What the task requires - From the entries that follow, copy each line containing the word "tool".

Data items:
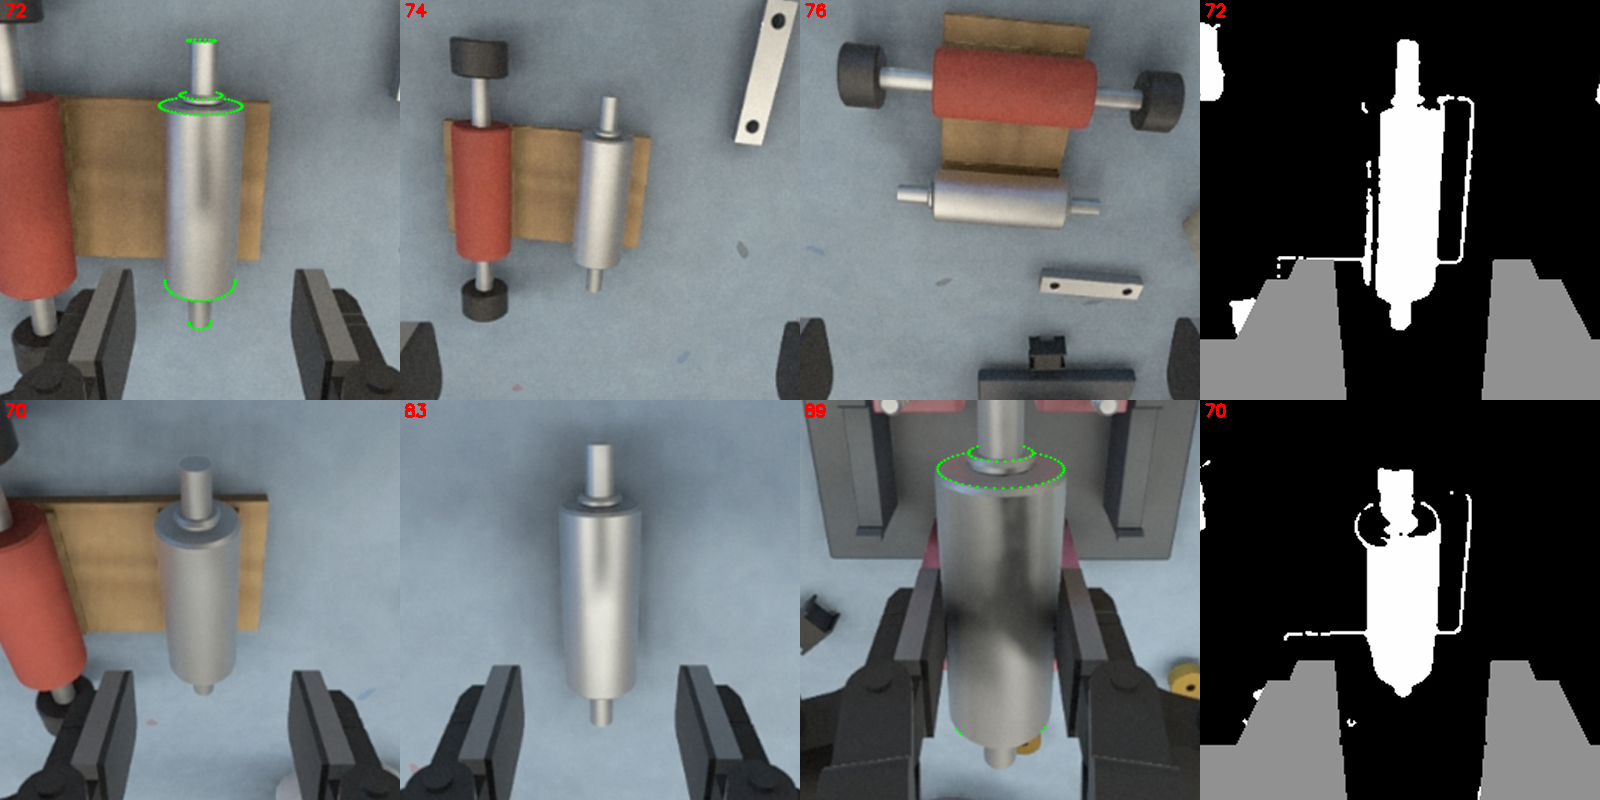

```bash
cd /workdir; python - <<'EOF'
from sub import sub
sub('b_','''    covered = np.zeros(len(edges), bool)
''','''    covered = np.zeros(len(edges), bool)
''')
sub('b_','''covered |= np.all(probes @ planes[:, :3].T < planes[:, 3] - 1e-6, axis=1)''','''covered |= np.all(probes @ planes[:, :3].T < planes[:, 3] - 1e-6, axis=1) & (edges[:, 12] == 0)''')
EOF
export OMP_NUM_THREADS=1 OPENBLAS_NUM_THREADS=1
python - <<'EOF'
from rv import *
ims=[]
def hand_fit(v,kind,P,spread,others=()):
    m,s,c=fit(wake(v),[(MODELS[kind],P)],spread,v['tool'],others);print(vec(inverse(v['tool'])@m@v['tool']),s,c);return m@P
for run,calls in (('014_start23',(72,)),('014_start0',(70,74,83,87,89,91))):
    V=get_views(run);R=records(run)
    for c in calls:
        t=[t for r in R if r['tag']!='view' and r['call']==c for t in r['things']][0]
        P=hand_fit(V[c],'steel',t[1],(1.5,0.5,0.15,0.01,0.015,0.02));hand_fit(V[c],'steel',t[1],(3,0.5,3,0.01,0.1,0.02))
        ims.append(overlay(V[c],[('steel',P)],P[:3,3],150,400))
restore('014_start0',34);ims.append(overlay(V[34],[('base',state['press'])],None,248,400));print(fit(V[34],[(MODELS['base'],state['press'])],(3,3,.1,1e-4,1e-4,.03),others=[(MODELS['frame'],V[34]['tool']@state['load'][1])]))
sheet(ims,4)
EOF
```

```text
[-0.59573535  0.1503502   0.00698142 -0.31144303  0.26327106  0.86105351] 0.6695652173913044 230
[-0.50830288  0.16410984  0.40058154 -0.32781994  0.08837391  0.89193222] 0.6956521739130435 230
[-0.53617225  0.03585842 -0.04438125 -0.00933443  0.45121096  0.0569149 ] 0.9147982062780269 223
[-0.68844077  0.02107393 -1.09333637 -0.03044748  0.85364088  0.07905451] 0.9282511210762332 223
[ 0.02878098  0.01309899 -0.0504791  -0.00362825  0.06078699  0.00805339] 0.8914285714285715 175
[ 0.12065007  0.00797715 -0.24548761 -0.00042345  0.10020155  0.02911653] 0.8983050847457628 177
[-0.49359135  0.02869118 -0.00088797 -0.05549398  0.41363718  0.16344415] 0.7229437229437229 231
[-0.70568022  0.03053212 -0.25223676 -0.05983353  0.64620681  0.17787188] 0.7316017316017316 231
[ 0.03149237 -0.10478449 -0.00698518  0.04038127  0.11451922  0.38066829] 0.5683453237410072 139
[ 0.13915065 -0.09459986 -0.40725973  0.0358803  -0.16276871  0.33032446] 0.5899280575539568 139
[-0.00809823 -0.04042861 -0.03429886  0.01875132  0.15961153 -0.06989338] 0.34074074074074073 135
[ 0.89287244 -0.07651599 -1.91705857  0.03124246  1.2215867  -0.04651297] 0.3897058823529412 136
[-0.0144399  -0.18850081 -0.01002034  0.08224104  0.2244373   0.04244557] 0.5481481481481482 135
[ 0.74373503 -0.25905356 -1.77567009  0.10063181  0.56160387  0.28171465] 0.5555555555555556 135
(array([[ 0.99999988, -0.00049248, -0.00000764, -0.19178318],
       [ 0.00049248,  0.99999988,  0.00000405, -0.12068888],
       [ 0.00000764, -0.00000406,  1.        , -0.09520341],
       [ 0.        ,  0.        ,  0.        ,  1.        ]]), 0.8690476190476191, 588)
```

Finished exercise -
    m,s,c=fit(wake(v),[(MODELS[kind],P)],spread,v['tool'],others);print(vec(inverse(v['tool'])@m@v['tool']),s,c);return m@P
restore('014_start0',34);ims.append(overlay(V[34],[('base',state['press'])],None,248,400));print(fit(V[34],[(MODELS['base'],state['press'])],(3,3,.1,1e-4,1e-4,.03),others=[(MODELS['frame'],V[34]['tool']@state['load'][1])]))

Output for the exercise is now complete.